My very early take on it, now that they seem to have worked out their bandwidth kinks that were slowing down the experience earlier today, is that, while I haven’t yet decided how I feel about the usage restrictions (albeit reasonable ones) on the AAC files, and any possible privacy issues that go with them, browsing this music store is going to be like crack for people like me, not to mention for people like video producers who have to search for just the right song, and then get it quickly and easily. I’d be especially happy if we could get the independent labels involved (more on that below). In a lot of ways, this is what I’ve been asking for since I played my first mp3, and a lot of what we worked into the GIA music service (there are a lot of shared features, and we spent a good amount of time today comparing Apple’s interfaces to ours). Finally, a stripped down, essential interface for previewing and purchasing music. To quote Dr. Dre, “Man, somebody finally got it right.” The fact that Amazon and Audible couldn’t get this right together — they had the assets to do it years ago — and offer it to the PC market first is a real missed boat on their part. The 30-second sample feature for every track is killer, and fun, too… we tried to do it a year ago.

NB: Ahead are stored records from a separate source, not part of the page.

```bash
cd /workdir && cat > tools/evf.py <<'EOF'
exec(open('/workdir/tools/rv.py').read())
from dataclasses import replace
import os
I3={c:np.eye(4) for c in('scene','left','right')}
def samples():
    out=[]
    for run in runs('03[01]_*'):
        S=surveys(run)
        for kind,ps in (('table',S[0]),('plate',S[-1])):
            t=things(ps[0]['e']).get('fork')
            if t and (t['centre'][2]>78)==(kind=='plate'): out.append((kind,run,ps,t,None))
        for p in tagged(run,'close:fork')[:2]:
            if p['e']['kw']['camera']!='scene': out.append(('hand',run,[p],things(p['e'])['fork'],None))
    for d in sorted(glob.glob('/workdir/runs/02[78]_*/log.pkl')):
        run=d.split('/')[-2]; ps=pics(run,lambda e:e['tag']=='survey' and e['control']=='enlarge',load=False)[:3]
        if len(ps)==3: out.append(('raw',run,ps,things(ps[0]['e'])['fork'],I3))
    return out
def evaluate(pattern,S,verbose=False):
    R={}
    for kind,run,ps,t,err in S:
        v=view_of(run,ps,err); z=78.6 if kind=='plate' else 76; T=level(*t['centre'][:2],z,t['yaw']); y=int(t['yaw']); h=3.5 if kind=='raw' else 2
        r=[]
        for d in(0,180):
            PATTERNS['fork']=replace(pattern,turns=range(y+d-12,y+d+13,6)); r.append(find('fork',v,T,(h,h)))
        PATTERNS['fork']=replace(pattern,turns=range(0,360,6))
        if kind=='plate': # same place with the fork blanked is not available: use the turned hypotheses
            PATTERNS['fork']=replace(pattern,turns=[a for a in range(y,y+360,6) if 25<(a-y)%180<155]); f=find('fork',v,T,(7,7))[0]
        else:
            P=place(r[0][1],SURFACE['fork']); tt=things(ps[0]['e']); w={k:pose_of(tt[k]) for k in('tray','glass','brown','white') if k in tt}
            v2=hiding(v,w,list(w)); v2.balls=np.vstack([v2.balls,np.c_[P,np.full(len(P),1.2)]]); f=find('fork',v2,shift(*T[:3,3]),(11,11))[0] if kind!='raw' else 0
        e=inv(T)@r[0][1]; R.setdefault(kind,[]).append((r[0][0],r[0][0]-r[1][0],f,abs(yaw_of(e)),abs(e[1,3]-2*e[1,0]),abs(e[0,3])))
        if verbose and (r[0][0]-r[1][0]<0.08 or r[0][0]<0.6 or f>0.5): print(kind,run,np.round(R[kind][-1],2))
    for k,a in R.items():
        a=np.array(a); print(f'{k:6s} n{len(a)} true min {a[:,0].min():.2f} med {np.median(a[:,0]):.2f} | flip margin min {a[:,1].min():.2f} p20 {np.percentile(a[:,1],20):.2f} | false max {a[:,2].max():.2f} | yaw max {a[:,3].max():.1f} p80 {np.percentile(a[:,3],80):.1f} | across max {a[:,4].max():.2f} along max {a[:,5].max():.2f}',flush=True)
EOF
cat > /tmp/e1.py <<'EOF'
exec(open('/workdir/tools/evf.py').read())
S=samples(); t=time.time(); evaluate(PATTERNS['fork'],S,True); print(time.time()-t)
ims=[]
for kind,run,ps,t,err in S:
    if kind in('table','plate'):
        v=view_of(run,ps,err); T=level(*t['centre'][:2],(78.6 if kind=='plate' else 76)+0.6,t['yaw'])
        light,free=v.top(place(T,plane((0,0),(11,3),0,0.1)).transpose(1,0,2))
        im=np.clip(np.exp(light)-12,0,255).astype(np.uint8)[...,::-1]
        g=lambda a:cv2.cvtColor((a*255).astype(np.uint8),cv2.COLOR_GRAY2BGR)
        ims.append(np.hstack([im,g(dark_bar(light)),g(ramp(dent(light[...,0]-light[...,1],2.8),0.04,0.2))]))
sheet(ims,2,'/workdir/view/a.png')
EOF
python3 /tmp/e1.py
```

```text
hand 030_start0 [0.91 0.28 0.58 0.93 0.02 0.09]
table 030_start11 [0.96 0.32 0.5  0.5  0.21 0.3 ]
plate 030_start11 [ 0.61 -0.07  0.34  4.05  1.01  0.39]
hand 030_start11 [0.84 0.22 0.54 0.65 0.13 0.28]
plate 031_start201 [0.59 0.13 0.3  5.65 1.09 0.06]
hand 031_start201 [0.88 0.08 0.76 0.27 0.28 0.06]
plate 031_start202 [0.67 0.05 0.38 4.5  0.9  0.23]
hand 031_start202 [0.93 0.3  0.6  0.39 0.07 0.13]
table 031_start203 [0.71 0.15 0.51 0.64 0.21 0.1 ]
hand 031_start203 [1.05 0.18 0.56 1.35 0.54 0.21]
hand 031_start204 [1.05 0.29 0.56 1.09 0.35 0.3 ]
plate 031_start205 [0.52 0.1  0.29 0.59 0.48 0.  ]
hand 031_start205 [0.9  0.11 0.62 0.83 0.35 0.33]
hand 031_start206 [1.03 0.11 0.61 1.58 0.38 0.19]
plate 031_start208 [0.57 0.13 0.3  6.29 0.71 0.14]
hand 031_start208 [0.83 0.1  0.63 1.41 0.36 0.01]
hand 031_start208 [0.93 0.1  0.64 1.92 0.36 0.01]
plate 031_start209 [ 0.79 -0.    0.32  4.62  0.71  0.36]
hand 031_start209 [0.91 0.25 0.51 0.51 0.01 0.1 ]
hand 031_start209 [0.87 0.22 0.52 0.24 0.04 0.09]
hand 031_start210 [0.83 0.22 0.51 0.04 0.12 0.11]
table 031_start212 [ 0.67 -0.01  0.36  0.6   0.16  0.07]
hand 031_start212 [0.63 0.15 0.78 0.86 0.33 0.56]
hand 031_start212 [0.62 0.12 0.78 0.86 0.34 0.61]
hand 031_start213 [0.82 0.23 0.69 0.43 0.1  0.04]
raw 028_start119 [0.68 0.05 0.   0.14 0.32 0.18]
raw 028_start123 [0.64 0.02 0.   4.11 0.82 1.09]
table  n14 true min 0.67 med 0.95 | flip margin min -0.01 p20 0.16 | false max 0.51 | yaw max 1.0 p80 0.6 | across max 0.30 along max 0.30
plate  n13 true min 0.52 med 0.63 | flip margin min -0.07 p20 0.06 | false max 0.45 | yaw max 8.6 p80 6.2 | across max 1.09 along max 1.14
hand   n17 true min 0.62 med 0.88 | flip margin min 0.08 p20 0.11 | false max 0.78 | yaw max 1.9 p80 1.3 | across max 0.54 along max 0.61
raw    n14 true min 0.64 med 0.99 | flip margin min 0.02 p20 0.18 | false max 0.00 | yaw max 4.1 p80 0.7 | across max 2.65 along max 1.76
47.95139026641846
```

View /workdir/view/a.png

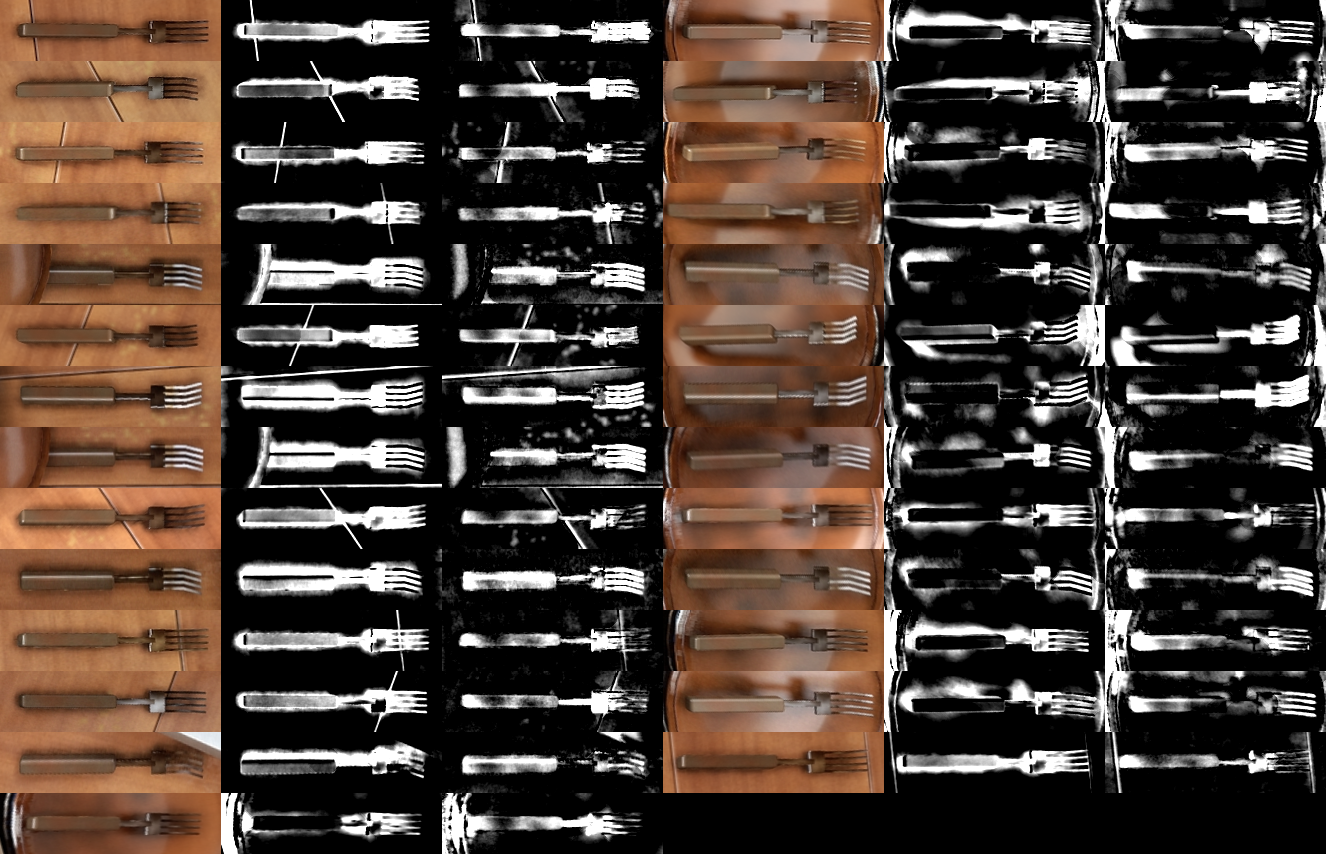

That said, we need the independent labels here, as they could benefit from this the most. For rock n’ roll, that means Dischord, Matador, Kill Rock Stars, and tons more, but just as much is true for other kinds of music, especially international, classical, and electronic music, where a lot of the best-selling, most popular music simply isn’t on the majors. I would love to hear Apple is reaching out to them - an API for independent labels to submit digital music to the store’s editors for inclusion, or even better, to create their own iTunes storefronts, would be especially great, or a relationship with a site like Epitonic or Insound. If this is one place where the overhead of having an exponentially bigger inventory is nominal, why not level the playing field for the independents, at least in this one place, and give us more choice? I’d be willing to work on making this happen, and if anyone else is as well, write me and let’s get started.

We’re probably also going to see people using this in a lot of ways we might not initially expect. Filmmakers are going to be able to browse through thousands of songs across genres and preview them, 30 seconds at a time, to find the right song for a moment, and if you want a copy of the song for the rough cut, no more hunting around for an mp3 or buying the CD - just spend $.99 for the song. Likewise, it’s not hard to imagine people with disposable income to spare just buying digital copies here of albums they already own on CD — for $10 an album, that might be more convenient to some people than digging out the CD and ripping it, and there’s the instant gratification of downloading and playing right away. It’s easy to drop $10 for an album… but $10 at a time adds up real fast, especially when your duplication system costs nearly nothing, warehousing is just a matter of adding terabyte drives, and distribution just amounts to incrememntal bandwidth costs, which Apple already has to spare thanks to their Quicktime site. This will be a cash cow for Apple, and for any record label smart enough to share.

p.s. the iPod updater for iTunes 4 is here.

+ Though Steve and Co. have made it a lot more attractive to buy music now, i’ll still be enjoying PodWorks for a long time, I think. That program’s the best $8 I’ve spent on entertainment since The Two Towers. Unfortunately, I just heard from Buzz that the iPod 1.3 updater that Apple put out today initially broke PodWorks — he’s already posted a fix, but wants to know if anyone runs into trouble.

update: there’s a great, and extensive, discussion about apple’s music service from about 2 months ago, with repeated mentions of its potential for independents, on Signal vs. Noise.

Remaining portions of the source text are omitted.